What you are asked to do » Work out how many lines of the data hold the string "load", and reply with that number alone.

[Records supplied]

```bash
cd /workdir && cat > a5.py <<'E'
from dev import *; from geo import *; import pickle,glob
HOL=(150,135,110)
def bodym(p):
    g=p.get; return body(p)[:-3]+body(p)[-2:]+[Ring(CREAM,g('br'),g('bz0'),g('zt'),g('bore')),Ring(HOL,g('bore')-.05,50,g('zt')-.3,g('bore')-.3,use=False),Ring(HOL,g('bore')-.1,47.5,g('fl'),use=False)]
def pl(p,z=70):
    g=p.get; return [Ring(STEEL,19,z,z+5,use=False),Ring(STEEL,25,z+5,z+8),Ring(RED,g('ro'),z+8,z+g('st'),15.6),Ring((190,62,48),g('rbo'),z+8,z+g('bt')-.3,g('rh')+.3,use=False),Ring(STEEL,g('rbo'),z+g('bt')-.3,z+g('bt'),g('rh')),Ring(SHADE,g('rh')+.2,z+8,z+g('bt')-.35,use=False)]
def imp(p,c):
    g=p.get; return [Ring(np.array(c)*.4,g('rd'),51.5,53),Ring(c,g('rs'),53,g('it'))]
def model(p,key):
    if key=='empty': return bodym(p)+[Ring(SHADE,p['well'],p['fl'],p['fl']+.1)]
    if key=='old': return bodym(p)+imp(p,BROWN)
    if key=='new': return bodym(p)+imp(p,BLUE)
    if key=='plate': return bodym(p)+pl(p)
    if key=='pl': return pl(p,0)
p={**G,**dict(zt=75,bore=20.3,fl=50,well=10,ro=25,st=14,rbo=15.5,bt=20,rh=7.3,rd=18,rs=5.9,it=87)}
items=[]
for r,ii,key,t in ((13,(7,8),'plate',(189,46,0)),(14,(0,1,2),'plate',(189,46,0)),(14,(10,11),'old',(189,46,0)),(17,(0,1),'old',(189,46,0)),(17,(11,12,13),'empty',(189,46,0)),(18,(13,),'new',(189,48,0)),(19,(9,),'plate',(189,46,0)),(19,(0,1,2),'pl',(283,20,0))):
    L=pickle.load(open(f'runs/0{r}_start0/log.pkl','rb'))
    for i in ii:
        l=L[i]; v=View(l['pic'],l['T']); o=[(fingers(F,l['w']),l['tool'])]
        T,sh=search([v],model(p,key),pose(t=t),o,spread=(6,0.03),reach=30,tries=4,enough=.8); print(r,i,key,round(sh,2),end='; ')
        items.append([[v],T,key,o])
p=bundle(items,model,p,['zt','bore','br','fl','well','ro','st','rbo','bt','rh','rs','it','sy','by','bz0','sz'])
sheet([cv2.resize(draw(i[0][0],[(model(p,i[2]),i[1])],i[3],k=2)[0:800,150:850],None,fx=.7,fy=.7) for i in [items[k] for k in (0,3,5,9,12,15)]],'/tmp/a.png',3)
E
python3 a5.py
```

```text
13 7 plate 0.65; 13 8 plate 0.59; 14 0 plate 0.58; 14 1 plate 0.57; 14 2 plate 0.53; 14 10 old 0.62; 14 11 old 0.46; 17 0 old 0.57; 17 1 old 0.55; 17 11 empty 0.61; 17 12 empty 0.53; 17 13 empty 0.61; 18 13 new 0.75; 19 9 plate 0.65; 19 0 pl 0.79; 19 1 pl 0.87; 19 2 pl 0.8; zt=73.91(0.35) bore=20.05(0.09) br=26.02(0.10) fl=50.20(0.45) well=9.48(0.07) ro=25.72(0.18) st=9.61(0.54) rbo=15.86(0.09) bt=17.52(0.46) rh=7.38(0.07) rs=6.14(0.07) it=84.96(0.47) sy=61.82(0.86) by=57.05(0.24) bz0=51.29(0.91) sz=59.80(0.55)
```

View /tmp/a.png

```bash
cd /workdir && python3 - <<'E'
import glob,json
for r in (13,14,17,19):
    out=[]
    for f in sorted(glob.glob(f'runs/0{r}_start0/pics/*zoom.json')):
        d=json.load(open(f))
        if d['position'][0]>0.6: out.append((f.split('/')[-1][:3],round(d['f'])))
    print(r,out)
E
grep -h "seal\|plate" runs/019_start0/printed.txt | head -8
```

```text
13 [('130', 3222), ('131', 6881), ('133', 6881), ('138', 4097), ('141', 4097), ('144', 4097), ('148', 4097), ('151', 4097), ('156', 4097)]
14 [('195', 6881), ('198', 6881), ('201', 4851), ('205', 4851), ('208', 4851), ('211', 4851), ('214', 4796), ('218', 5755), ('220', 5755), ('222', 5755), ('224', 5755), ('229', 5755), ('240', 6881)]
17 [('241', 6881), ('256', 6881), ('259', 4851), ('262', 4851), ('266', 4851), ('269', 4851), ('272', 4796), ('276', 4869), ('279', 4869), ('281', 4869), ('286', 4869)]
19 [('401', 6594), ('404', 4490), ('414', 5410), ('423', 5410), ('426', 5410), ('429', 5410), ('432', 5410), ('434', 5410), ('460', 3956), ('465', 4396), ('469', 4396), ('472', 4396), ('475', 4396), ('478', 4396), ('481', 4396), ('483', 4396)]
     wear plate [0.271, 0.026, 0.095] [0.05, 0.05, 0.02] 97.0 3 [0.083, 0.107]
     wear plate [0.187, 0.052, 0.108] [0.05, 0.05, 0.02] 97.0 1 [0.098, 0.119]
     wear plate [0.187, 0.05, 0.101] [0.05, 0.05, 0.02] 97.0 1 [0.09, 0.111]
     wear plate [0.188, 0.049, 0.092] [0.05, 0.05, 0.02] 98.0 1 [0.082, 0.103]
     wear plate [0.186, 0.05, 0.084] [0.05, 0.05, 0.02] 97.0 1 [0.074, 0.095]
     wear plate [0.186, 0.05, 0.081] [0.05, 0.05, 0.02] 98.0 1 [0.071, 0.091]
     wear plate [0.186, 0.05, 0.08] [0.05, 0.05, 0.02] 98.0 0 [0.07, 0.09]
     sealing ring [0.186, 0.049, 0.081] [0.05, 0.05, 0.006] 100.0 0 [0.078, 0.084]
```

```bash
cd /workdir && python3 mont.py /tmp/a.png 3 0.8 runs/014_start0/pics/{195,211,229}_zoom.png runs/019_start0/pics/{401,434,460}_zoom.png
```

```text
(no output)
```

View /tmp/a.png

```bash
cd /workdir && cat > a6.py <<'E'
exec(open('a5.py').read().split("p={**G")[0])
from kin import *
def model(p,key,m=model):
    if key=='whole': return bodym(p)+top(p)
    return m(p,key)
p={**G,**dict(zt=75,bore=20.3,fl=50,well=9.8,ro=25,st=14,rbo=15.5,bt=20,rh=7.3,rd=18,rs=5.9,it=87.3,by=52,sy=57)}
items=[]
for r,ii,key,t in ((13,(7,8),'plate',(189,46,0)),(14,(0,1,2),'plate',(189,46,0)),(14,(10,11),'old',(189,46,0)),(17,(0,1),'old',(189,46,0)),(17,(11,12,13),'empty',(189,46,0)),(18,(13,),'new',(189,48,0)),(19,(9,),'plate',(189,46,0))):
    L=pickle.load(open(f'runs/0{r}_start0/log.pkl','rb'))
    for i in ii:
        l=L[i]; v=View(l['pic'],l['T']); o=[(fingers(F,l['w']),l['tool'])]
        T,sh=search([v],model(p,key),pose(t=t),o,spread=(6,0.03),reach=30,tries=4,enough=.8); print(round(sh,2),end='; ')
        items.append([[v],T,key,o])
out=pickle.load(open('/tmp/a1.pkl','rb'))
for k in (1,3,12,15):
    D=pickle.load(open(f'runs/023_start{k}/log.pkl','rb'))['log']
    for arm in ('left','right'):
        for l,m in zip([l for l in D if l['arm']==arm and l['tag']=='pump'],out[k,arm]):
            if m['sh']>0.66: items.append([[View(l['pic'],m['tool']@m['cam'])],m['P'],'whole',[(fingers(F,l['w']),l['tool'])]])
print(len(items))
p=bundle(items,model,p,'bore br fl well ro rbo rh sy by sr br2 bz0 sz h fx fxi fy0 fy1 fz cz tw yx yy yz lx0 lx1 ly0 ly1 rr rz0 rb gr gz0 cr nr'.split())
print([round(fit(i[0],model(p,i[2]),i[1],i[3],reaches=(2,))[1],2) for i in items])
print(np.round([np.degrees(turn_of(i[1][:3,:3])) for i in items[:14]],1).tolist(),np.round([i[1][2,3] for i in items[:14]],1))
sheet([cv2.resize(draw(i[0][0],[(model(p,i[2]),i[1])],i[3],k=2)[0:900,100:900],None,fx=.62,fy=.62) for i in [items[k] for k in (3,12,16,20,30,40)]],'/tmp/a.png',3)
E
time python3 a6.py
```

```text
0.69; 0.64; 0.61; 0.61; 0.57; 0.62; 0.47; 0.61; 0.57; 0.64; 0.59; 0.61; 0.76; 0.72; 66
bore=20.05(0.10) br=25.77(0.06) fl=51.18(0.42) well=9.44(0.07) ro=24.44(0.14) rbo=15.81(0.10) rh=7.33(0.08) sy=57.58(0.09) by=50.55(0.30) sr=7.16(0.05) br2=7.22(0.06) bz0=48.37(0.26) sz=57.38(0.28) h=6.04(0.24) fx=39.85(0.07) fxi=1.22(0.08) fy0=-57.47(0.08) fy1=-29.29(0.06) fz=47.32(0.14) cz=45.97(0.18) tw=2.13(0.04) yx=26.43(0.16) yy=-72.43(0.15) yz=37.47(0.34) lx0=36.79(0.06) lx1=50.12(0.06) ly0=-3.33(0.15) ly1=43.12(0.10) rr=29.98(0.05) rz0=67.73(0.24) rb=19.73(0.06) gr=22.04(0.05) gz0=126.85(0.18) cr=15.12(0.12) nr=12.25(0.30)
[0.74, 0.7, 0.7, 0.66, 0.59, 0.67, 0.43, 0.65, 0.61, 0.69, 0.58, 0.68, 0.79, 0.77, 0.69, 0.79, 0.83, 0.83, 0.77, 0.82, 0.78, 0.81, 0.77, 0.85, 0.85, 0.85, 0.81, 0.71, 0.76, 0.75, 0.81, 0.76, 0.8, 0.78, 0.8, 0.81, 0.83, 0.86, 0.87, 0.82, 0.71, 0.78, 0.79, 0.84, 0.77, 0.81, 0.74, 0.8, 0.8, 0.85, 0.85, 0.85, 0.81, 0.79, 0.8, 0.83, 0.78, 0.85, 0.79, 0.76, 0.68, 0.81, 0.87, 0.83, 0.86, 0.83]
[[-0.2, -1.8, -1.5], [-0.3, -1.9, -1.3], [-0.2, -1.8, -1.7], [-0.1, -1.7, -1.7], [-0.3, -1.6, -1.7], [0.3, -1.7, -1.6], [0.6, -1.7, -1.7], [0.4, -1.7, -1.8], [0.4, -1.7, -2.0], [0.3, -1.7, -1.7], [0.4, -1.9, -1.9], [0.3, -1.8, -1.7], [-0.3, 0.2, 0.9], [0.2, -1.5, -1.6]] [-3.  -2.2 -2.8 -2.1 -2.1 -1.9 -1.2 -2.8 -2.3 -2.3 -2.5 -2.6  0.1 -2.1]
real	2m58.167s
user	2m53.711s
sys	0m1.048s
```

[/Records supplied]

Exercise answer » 5